Abstract: Background: Prior research found that Black veterans with upper limb amputation (ULA) reported greater disability and need for assistance compared to White veterans. The extent to which racial disparities in outcomes exist outside of the Department of Veterans Affairs has not been explored. Objective: To examine racial disparities in physical function and prosthesis satisfaction among individuals with ULA and assess the potential moderating role of veteran status. Design: Cross-sectional survey. Setting: Community-dwelling participants. Participants: U.S. veterans and civilians with ULA. Interventions: Not applicable. Main outcome measures: Physical function measures included Patient-Reported Outcomes Measurement Information System-Upper Extremity Amputation-specific (PROMIS-UE AMP), and Upper Extremity Functional Scale for Prosthesis Users (UEFS-P) for one-handed and two-handed tasks. Prosthesis satisfaction measures included the modified Client Satisfaction with Device (CSD) Comfort, Appearance, and Utility scales, the CSD-8, and the Trinity Amputation and Prosthesis Experience Satisfaction (TAPES) scale. Results: Of 713 participants, 79% were male, with mean age of 61.3 years. The racial composition was 83.6% White, 9.1% Black, and 7.3% other, with 75.4% identifying as veterans. Multivariable linear regression found that Black participants (compared to White) had lower PROMIS 13-UE AMP (β: -5.1, 95% CI: -7.7 to -2.5) and UEFS-P Two-Handed Task Scale (β: -4.0, 95% CI: -7.3 to -2.1) scores. Satisfaction scores were lower for Black participants as measured by modified CSD Comfort (β: -3.9, 95% CI: -7.2 to -0.6), Appearance (β: -4.4, 95% CI: -7.5 to -1.2), Utility (β: -3.9, 95% CI: -7.2 to -0.6), and CSD-8 (β: -3.9, 95% CI: -7.2 to -0.6) scales.

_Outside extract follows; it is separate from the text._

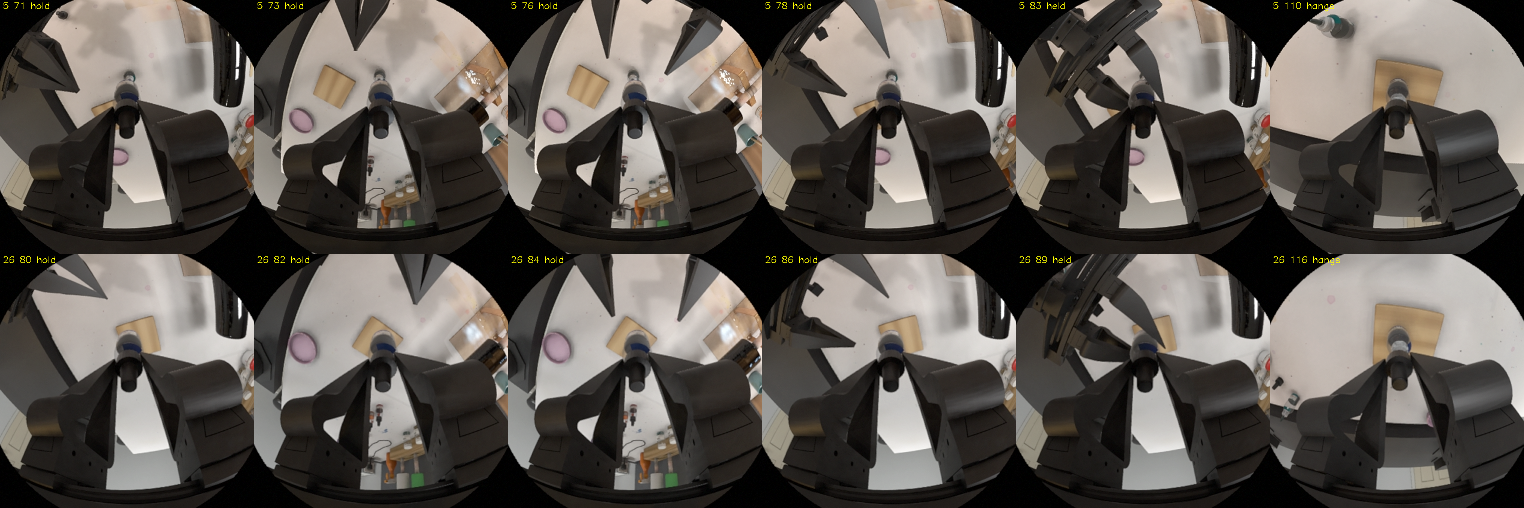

Veteran status moderated the impact of Black race on the UEFS-P Two-Handed Task Scale and the TAPES. Conclusions: Black individuals with ULA had worse physical function and prosthesis satisfaction than White individuals. Although veteran status moderated these disparities, the reasons for these disparities remain unclear. Further research is essential to understand the causes of these disparities.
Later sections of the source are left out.